Minister of Finance
- In office 7 May 2013 – 16 July 2013
- President: Mohamad Morsi
- Prime Minister: Hesham Qandil
- Preceded by: Morsi El Sayed Hegazy
- Succeeded by: Ahmed Galal

Personal details
- Born: 1957 (age 68–69)
- Party: Independent
- Education: Al Azhar University

= Fayyad Abdel Moneim =

Egyptian academic and economist (born 1957)

Fayyad Abdel Moneim (born 1957) is an Egyptian academic and economist who served as finance minister briefly from 7 May to 16 July 2013.

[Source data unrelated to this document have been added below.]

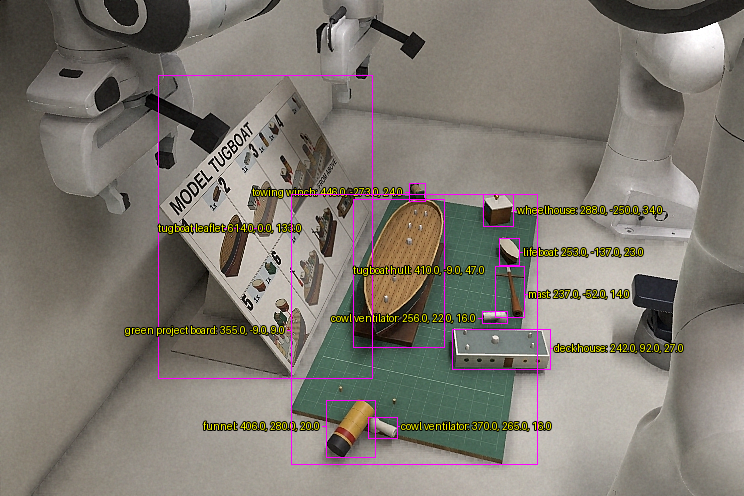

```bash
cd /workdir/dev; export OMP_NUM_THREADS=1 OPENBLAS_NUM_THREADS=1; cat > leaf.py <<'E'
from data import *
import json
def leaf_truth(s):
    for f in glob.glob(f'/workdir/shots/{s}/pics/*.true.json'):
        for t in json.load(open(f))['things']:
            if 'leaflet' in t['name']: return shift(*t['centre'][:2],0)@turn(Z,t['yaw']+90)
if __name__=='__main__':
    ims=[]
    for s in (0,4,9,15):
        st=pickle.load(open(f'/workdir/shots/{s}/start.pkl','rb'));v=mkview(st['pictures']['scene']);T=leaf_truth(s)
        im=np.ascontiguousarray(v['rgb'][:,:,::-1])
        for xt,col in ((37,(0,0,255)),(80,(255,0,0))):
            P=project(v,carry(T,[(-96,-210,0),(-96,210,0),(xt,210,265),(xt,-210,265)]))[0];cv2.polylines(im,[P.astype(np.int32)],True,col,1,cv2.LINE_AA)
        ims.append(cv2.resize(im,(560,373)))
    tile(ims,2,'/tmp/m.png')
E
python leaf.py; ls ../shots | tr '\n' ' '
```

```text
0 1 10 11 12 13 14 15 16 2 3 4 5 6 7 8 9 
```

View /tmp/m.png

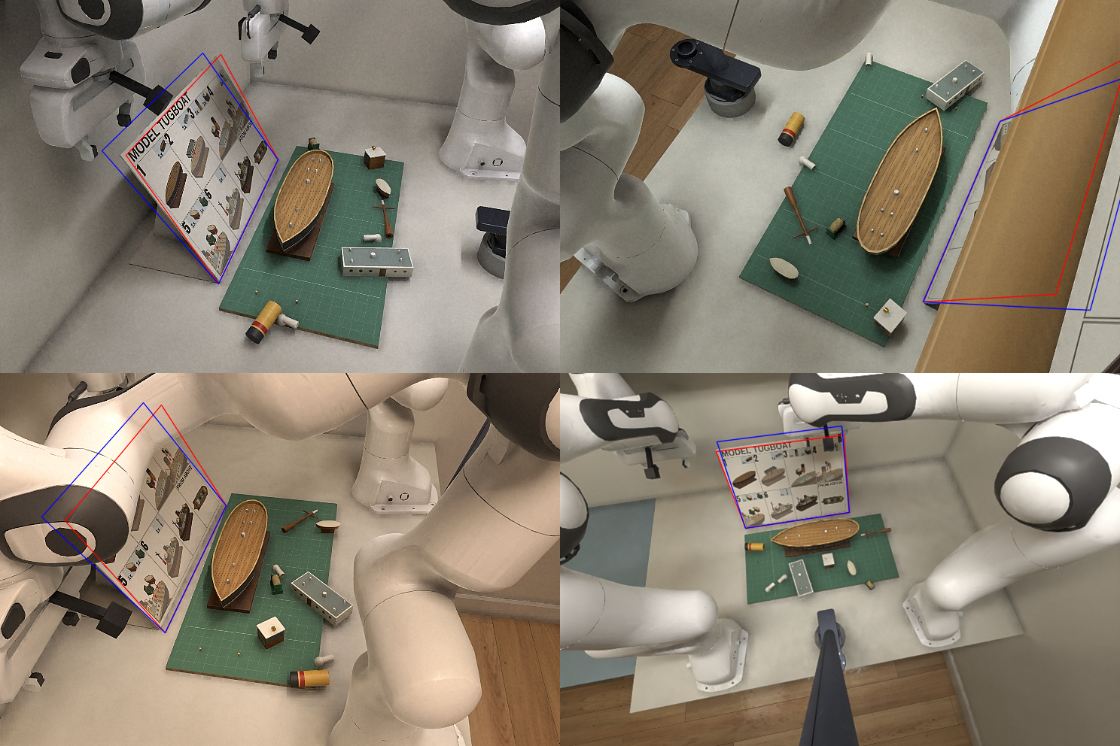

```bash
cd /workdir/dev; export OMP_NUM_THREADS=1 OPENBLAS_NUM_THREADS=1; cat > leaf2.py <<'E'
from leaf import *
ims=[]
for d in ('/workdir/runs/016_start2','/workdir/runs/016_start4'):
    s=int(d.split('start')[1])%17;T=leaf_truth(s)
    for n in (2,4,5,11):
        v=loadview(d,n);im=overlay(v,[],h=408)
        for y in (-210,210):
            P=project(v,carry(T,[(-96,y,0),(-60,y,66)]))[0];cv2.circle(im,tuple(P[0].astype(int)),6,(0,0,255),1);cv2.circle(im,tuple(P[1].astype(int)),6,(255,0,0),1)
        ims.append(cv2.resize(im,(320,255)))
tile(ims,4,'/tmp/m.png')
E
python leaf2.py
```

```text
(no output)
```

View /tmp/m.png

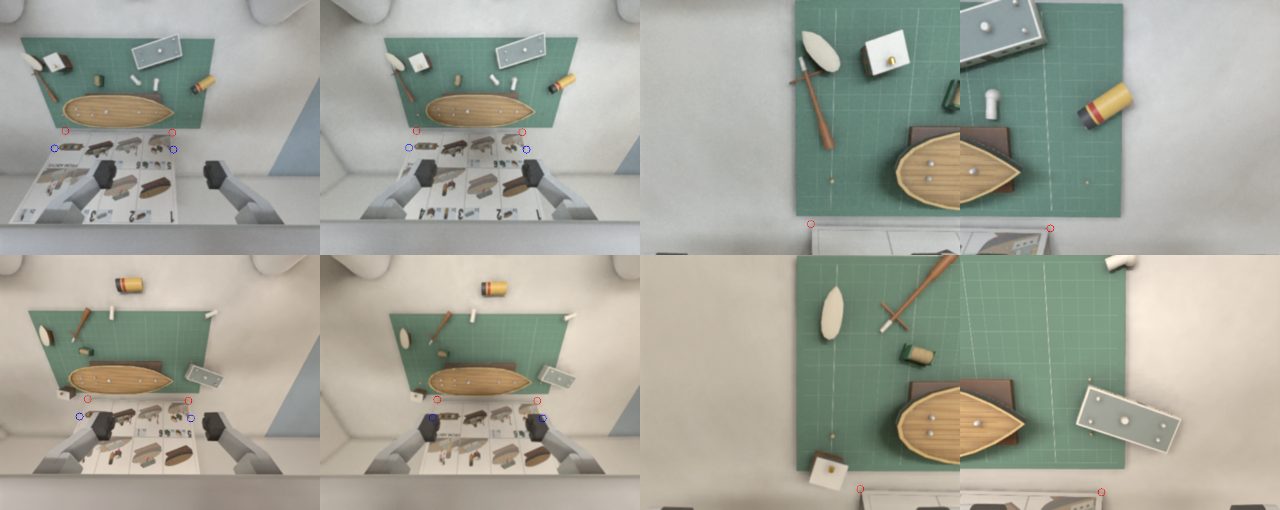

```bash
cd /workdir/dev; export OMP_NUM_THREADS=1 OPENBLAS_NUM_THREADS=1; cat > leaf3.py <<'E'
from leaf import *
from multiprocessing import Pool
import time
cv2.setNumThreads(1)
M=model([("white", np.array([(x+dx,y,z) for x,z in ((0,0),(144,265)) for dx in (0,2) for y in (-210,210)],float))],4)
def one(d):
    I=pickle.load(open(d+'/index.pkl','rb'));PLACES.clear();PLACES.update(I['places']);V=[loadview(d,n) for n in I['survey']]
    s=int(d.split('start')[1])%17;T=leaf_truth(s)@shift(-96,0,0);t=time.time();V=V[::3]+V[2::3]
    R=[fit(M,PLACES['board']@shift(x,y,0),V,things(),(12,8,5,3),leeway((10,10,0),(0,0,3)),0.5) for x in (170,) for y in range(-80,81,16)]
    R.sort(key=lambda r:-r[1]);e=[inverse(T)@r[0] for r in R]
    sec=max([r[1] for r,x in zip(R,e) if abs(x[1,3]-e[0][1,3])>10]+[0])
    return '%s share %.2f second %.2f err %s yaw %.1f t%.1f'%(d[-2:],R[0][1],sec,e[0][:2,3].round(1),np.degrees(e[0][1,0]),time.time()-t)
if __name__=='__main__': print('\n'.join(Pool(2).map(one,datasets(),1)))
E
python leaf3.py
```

==Early life and education==
Moneim was born in 1957. He received a bachelor's degree in commerce in 1980. He holds a master's degree, which he received from Al Azhar University in 1993. He also holds a PhD, which he again received from Al Azhar University in Islamic finance in 1999. The title of his PhD thesis is "an evaluation of the economic performance of banks, with application to the Islamic banks in Egypt."

==Career==
Moneim served as the manager and advisor of the Islamic Research Center at the International Islamic Investment and Development Bank in Cairo. He was also a consultant to various Islamic finance institutions. In addition, he was a financial consultant at Dar El Ifta that is a public institution, issuing fatwas (religious edicts). He served as the legal inspection committee secretary of the Islamic International Bank from 1993 to 2003. He was a member of the board of Islamic studies at the faculty of science at Cairo University. He worked as a professor of economics at Al Azhar University until May 2013. On 7 May 2013, he was appointed finance minister to the cabinet led by Prime Minister Hesham Qandil. He replaced Morsi El Sayed Hegazy in the post. Moneim's term ended on 16 July when interim government led by the Prime Minister Hazem Al Beblawi was formed.